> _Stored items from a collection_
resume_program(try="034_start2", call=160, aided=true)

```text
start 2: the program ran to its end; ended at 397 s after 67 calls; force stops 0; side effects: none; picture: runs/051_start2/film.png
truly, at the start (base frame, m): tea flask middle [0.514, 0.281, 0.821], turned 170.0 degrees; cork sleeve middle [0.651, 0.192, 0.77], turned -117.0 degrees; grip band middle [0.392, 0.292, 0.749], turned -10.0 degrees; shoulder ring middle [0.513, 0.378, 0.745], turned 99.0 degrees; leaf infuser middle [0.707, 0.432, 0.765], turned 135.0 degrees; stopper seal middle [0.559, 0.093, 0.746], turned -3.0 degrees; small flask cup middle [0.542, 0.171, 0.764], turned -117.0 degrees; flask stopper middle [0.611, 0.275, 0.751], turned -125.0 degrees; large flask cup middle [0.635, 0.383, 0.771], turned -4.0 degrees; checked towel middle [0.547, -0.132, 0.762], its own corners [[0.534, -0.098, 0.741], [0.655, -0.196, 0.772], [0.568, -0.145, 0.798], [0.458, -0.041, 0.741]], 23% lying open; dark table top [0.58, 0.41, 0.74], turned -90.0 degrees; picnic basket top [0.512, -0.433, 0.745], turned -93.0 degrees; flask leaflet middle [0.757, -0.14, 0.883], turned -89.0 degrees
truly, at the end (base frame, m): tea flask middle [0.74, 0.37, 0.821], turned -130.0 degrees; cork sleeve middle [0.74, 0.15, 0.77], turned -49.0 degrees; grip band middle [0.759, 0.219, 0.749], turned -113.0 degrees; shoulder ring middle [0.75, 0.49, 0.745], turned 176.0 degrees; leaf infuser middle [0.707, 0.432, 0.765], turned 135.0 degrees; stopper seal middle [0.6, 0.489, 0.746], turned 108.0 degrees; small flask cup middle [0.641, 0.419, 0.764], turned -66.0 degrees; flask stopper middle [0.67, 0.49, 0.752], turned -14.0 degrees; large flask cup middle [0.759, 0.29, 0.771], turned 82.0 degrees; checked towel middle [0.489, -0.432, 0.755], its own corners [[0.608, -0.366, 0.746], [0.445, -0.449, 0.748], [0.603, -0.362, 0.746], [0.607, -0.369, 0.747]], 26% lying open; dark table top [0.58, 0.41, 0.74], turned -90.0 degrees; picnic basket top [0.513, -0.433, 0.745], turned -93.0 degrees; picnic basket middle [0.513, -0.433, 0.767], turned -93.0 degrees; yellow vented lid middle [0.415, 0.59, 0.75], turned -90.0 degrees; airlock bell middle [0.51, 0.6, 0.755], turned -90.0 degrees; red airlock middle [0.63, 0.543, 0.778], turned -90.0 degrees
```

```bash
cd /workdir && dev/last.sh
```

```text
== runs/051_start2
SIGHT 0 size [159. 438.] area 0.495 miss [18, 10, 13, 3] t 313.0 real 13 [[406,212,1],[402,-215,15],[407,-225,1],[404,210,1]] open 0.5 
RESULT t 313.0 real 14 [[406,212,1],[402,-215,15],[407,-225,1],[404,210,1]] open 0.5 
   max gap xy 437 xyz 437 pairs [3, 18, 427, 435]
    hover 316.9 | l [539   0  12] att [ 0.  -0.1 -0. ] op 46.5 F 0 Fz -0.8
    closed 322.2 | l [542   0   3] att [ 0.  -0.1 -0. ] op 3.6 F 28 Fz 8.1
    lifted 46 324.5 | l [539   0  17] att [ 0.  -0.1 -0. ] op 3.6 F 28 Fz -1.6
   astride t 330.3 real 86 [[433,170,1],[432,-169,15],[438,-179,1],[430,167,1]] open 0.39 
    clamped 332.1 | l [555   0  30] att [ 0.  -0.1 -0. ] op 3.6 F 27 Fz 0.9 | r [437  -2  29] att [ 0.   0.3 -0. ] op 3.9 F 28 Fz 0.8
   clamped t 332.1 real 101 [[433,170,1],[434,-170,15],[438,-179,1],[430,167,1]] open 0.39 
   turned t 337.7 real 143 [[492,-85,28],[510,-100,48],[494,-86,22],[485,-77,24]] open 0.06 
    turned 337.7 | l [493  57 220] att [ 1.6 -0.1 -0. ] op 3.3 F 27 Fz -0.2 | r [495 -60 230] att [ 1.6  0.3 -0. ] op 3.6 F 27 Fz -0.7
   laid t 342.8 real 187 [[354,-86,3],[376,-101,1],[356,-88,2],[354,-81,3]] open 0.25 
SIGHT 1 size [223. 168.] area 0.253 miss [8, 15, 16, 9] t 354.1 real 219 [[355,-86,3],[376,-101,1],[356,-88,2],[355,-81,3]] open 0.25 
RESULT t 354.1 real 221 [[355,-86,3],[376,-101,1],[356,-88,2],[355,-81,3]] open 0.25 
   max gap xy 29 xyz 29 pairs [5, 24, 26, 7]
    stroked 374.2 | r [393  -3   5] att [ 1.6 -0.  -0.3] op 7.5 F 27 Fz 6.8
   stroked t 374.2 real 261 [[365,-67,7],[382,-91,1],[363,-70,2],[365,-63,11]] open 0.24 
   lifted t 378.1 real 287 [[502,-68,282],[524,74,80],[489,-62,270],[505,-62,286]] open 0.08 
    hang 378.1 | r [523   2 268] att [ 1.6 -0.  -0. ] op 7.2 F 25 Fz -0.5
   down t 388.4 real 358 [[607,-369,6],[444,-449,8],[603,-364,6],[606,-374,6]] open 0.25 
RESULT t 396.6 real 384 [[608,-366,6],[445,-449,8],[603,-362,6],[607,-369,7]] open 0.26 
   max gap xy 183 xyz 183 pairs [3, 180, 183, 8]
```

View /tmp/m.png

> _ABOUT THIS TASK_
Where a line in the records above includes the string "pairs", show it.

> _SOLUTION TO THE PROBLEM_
   max gap xy 437 xyz 437 pairs [3, 18, 427, 435]
   max gap xy 29 xyz 29 pairs [5, 24, 26, 7]
   max gap xy 183 xyz 183 pairs [3, 180, 183, 8]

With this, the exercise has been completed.